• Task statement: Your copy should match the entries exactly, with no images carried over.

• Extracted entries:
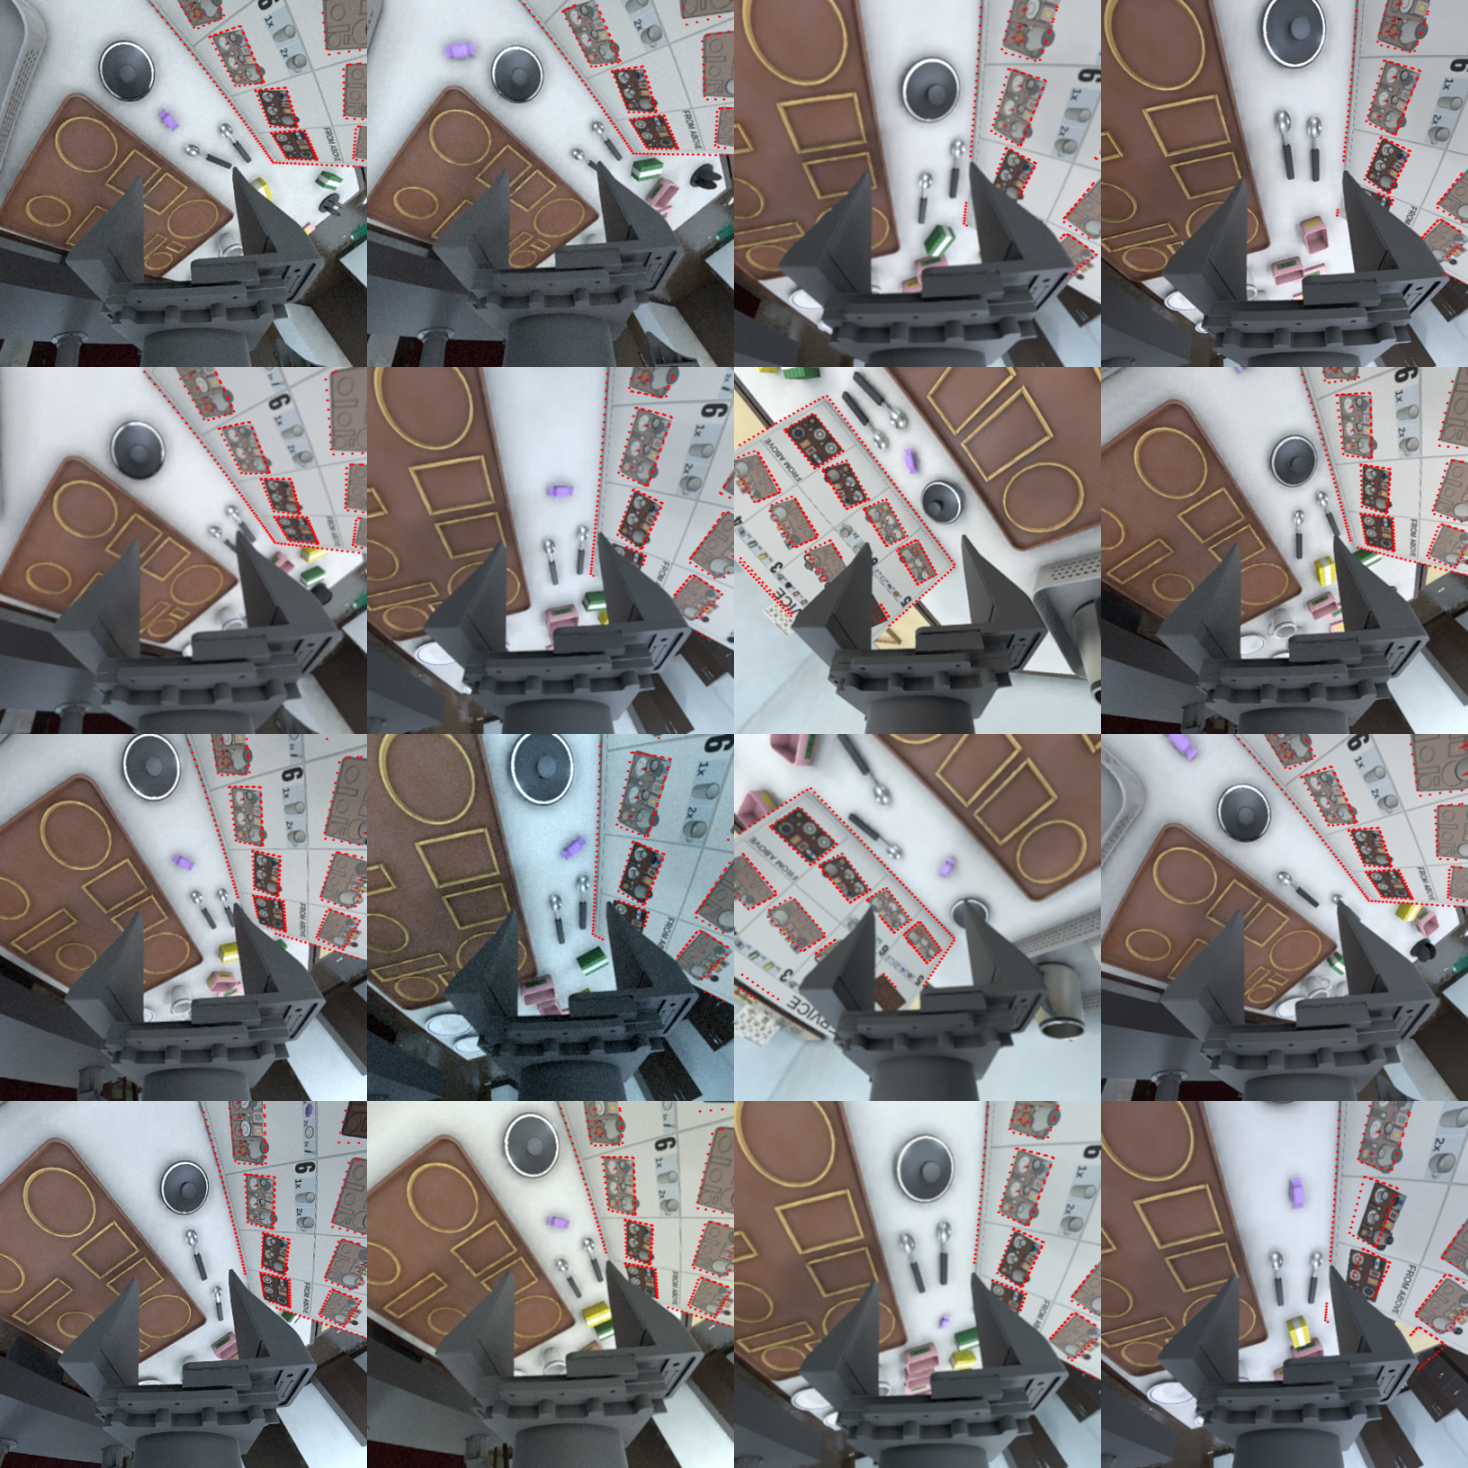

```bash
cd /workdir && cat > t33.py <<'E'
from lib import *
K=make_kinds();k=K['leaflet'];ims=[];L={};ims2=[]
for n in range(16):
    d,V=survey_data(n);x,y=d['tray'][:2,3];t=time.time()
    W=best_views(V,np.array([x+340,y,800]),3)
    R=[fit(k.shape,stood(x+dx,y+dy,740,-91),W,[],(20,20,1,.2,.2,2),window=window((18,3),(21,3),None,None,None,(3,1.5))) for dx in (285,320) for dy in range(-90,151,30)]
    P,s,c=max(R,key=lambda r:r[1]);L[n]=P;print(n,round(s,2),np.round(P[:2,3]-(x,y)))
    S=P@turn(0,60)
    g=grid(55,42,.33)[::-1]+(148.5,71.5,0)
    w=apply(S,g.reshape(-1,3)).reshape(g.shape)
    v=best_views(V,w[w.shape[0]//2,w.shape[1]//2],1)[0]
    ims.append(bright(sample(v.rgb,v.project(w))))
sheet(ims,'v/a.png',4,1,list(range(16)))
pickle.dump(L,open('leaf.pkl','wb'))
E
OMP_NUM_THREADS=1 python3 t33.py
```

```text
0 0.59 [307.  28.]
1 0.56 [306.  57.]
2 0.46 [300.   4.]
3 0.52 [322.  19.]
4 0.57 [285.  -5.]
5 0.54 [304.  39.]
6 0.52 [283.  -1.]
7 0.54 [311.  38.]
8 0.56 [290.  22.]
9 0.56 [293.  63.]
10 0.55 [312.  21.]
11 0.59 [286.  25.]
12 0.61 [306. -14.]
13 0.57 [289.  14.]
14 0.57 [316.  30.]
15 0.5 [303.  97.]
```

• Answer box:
```bash
cd /workdir && cat > t33.py <<'E'
from lib import *
K=make_kinds();k=K['leaflet'];ims=[];L={};ims2=[]
for n in range(16):
    d,V=survey_data(n);x,y=d['tray'][:2,3];t=time.time()
    W=best_views(V,np.array([x+340,y,800]),3)
    R=[fit(k.shape,stood(x+dx,y+dy,740,-91),W,[],(20,20,1,.2,.2,2),window=window((18,3),(21,3),None,None,None,(3,1.5))) for dx in (285,320) for dy in range(-90,151,30)]
    P,s,c=max(R,key=lambda r:r[1]);L[n]=P;print(n,round(s,2),np.round(P[:2,3]-(x,y)))
    S=P@turn(0,60)
    g=grid(55,42,.33)[::-1]+(148.5,71.5,0)
    w=apply(S,g.reshape(-1,3)).reshape(g.shape)
    v=best_views(V,w[w.shape[0]//2,w.shape[1]//2],1)[0]
    ims.append(bright(sample(v.rgb,v.project(w))))
sheet(ims,'v/a.png',4,1,list(range(16)))
pickle.dump(L,open('leaf.pkl','wb'))
E
OMP_NUM_THREADS=1 python3 t33.py
```

```text
0 0.59 [307.  28.]
1 0.56 [306.  57.]
2 0.46 [300.   4.]
3 0.52 [322.  19.]
4 0.57 [285.  -5.]
5 0.54 [304.  39.]
6 0.52 [283.  -1.]
7 0.54 [311.  38.]
8 0.56 [290.  22.]
9 0.56 [293.  63.]
10 0.55 [312.  21.]
11 0.59 [286.  25.]
12 0.61 [306. -14.]
13 0.57 [289.  14.]
14 0.57 [316.  30.]
15 0.5 [303.  97.]
```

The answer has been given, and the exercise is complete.